- Born: 8 June 1871 London
- Died: 22 January 1967 (aged 95) Auckland
- Allegiance: New Zealand
- Branch: New Zealand Army
- Rank: Major
- Service number: 12/131
- Conflicts: First World War Gallipoli campaign; ;
- Awards: Member of the Most Excellent Order of the British Empire 1914–1915 Star British War Medal (1914–1920) Victory Medal with oak leaf

= Norman Joseph Levien =

Norman Joseph Levien (1871–1967) was a New Zealand Army Officer and a foundation member of the New Zealand Army Ordnance Corps who served in Egypt, Gallipoli and Europe during the First World War.

==Early life==
Born in 1871, Levien attended Nelson College 1887–88. In the period 1896–1914 he was employed as a clerk in Wellington, a flaxmiller in the Manawatu and a commercial traveller based out of Auckland.

==Military career==
On the outbreak of the 1st World War Levien enlisted into the 3rd Auckland Regiment as a Temporary Sergeant, transferred to the Ordnance Department as the IC of Stores and Equipment and assisted in equipping the troops for overseas service.

Levien embarked with the main body, departing Wellington on 3 December 1914 on the troopship TSS Maunganui.

On arrival in Egypt, Levien was for a short period was attached to the British Ordnance department at the Citadel in Cairo for familiarisation with the ordnance systems and procedures in use at the time.

Promoted into the NZAOC as a 2nd Lieutenant on 3 April 1915, Levien was the Officer In Charge of Equipment, Small Arms and Accoutrements (SAA) and Clothing and was in a pivotal role equipping the forces in the Dardanelles.

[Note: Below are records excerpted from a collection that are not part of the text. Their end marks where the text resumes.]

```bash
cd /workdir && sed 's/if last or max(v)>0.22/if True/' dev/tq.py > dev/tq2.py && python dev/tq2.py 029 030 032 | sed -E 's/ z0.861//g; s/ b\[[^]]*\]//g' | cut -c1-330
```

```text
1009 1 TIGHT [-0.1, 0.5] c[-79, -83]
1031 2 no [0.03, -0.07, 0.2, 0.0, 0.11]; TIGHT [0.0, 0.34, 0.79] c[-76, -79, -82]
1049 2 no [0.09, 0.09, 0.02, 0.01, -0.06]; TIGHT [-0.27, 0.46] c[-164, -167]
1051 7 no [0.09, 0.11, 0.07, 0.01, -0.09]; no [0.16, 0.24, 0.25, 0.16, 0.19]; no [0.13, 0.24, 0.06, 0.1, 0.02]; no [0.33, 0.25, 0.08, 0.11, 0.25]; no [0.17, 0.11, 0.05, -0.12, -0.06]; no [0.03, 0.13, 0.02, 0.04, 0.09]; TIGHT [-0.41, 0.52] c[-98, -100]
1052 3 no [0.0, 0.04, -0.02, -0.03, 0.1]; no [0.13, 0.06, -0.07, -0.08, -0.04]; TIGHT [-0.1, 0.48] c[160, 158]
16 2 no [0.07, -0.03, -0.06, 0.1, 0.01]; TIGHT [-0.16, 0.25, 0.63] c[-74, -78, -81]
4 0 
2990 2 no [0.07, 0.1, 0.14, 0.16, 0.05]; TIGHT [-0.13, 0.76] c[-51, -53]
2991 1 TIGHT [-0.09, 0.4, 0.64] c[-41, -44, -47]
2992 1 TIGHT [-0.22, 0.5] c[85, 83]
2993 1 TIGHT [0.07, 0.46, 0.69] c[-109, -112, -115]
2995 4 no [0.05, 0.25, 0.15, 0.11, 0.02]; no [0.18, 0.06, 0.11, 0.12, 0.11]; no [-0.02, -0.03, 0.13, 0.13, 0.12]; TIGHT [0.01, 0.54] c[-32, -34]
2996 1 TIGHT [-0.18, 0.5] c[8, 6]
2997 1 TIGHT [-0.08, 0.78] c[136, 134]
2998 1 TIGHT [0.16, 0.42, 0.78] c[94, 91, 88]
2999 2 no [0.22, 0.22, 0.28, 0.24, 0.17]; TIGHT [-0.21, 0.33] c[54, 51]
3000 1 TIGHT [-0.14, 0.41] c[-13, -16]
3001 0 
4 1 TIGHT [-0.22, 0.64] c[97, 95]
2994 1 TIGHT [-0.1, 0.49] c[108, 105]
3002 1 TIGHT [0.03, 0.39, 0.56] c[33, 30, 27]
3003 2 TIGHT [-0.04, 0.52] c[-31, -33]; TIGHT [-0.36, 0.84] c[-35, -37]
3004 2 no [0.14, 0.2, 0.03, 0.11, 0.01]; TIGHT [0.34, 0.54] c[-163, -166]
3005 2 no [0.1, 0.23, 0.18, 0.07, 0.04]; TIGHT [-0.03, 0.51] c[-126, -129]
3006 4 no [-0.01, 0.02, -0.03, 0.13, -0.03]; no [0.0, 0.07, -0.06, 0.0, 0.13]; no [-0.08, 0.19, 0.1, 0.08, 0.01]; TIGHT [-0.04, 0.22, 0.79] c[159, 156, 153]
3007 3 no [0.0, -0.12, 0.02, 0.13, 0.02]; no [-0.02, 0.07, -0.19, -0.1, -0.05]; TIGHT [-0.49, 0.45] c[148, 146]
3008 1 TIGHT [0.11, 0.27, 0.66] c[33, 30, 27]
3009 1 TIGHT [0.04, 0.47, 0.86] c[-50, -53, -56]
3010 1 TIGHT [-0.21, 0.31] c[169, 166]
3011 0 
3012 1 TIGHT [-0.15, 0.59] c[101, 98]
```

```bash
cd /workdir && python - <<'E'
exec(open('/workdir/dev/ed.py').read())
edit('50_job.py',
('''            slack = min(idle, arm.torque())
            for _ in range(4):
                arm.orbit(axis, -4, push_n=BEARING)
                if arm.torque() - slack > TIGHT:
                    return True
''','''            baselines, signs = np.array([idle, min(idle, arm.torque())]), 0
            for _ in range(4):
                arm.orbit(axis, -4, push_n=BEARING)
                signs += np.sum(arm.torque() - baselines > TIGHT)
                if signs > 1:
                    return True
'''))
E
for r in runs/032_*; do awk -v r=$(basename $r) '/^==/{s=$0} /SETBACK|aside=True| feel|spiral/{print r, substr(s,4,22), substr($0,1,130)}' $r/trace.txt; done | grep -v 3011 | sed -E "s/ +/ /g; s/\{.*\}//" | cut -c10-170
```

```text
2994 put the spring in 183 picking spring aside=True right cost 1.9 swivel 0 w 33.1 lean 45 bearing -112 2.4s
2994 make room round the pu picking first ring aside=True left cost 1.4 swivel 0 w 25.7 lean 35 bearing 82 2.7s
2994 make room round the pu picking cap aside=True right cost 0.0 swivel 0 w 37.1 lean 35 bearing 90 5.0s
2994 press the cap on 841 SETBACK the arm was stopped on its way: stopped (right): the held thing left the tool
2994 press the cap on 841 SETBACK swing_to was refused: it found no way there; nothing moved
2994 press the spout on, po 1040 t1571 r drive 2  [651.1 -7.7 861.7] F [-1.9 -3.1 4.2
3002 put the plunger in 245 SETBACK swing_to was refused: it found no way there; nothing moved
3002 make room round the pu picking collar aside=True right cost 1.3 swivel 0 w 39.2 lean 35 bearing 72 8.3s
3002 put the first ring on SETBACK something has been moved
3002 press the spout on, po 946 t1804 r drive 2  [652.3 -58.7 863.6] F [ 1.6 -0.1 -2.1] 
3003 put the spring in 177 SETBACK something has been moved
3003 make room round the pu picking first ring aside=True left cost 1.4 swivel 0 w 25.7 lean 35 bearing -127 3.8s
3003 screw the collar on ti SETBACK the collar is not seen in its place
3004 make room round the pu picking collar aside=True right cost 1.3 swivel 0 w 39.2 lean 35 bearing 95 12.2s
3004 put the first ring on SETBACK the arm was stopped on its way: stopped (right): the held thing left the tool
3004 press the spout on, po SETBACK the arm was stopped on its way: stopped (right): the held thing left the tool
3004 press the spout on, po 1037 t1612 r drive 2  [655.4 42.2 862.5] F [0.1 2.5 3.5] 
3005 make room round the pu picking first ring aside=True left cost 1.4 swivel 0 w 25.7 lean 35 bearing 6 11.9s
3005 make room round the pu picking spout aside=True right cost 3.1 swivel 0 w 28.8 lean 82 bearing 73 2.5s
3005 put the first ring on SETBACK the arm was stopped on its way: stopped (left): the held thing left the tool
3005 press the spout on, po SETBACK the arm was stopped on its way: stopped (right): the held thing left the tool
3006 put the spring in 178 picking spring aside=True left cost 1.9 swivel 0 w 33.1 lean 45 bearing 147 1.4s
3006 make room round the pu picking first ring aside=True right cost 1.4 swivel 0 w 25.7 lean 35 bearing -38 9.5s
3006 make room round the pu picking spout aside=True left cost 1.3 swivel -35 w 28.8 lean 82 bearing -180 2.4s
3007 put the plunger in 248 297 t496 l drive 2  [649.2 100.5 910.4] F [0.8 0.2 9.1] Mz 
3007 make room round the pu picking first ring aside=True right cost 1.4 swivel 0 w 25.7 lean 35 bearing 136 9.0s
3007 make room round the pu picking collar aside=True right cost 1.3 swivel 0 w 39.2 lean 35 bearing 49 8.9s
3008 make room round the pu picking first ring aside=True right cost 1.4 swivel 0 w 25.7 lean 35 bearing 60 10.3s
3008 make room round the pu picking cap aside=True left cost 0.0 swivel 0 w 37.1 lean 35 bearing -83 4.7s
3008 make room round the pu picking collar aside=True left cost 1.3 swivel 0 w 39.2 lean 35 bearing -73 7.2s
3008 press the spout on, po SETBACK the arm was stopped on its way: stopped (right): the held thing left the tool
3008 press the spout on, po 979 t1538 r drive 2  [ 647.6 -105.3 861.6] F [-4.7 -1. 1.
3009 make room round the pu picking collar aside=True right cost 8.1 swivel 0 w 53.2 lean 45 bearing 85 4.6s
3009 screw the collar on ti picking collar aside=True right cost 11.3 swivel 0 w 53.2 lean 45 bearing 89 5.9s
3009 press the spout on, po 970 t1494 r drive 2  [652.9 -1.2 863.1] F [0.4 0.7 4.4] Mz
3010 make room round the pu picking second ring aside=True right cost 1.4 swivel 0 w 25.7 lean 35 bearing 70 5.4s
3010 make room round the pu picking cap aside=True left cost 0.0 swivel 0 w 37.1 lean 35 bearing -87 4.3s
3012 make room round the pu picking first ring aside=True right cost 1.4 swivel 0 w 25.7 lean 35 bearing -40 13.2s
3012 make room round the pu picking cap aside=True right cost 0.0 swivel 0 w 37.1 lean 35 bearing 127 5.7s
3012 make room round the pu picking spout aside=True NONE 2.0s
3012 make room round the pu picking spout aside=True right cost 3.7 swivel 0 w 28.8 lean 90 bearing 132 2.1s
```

In Alexandra he established a New Zealand Ordnance Depot at No. 12 Rue de la, Porte Rosette and a warehouse at Shed 43, Alexandra Docks.

Levien embarked for the Dardanelles on 2 August 1915, where he replaced Captain Beck as the Deputy Assistant Director of Ordnance Services(DADOS) for the Australian and New Zealand Division and was promoted to Lieutenant on 6 October 1915. Redeployed to Mudros on 28 November 1915, Levien became the Chief Ordnance Officer at Sarpi camp responsible for reequipping the now depleted Australian and New Zealand Division. On the evacuation of the Dardanelles Levien returned to Alexandra for the reorganisation of the New Zealand Division for operations in France.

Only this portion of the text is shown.